Perspective: The Emergency Relief for Farmers of Color Act: Why we need it and how to support



On March 11, a $1.9 trillion economic package called the American Rescue Plan Act of 2021 was signed into law, allocating nearly $10.4 billion for U.S. agriculture and food supply programs.

The Emergency Relief for Farmers of Color Act was one of the many articles passed along with this plan. This act has been floated across numerous media channels as the most significant legislation since the Civil Rights Act of 1964. Under the Emergency Relief for Farmers of Color Act, almost half of the American Rescue Plan funding for agriculture and food supply programs ($5 billion) has been allocated specifically as direct aid to BIPOC (Black, Indigenous, and People of Color) farmers.

However, this legislation became quickly controversial.

Farmers across the nation are suing the federal government, claiming racial exclusivity of debt relief to farmers. White farmers argue that this act is, in fact, contradictory to the lines in the Civil Rights Act that “prohibit discrimination on the basis of race, color, religion, sex, or national origin.”

From the perspective of an agriculturalist of color, I would argue that this claim is missing the true intent of passing the Emergency Relief for Farmers of Color.

After the Emancipation Proclamation, like many U.S. citizens, Black farmers went to work farming to make a living and feed their families. However, Black farmers were yet seen as completely equal.

With White-serving communities still normalized and Black folks seen as less than human, it was difficult for Black farmers to receive loans, land, or resources to keep up with the increased demand of the growing country in comparison to their White counter parts.

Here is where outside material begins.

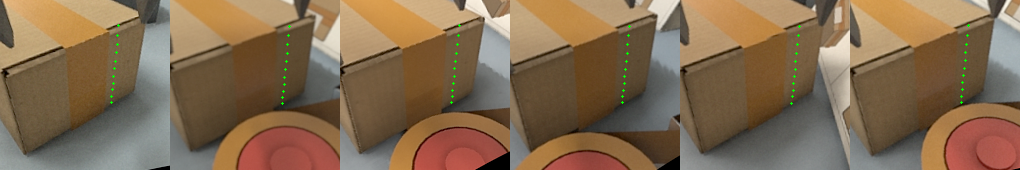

Many Black farmers weren’t seen as productive members of society or even people, leading to many White businesses to deny the newly recognized citizens from attaining resources that could have sustained their farming practices.

» Related: Diversity in agriculture: Will we strive for something bigger?

Even further, as federal entities like the U.S. Department of Agriculture were beginning to form and structuralize, programs to protect farmers were formed — but didn’t account BIPOC farmers as they, again, were not seen as equal in the industry before, during, and after the Civil Rights movement. The programs may have adapted and changed since implementation, but there is still glaring inequities in programming that do not take into account BIPOC communities’ systemic challenges. Many of these challenges leading BIPOC farmers to not meet requirements for certain programs that others may have an easier time achieving; who themselves and their families having not faced those systemic discrimination issues that have affected BIPOC farmers generational wealth for decades.

Imagine building up our family farms, agribusinesses, or local community agriculture programs without aid in this increasingly rocky economic climate in our country? Could we sustain our productions? If no, then how do we expect our BIPOC farmers to sustain.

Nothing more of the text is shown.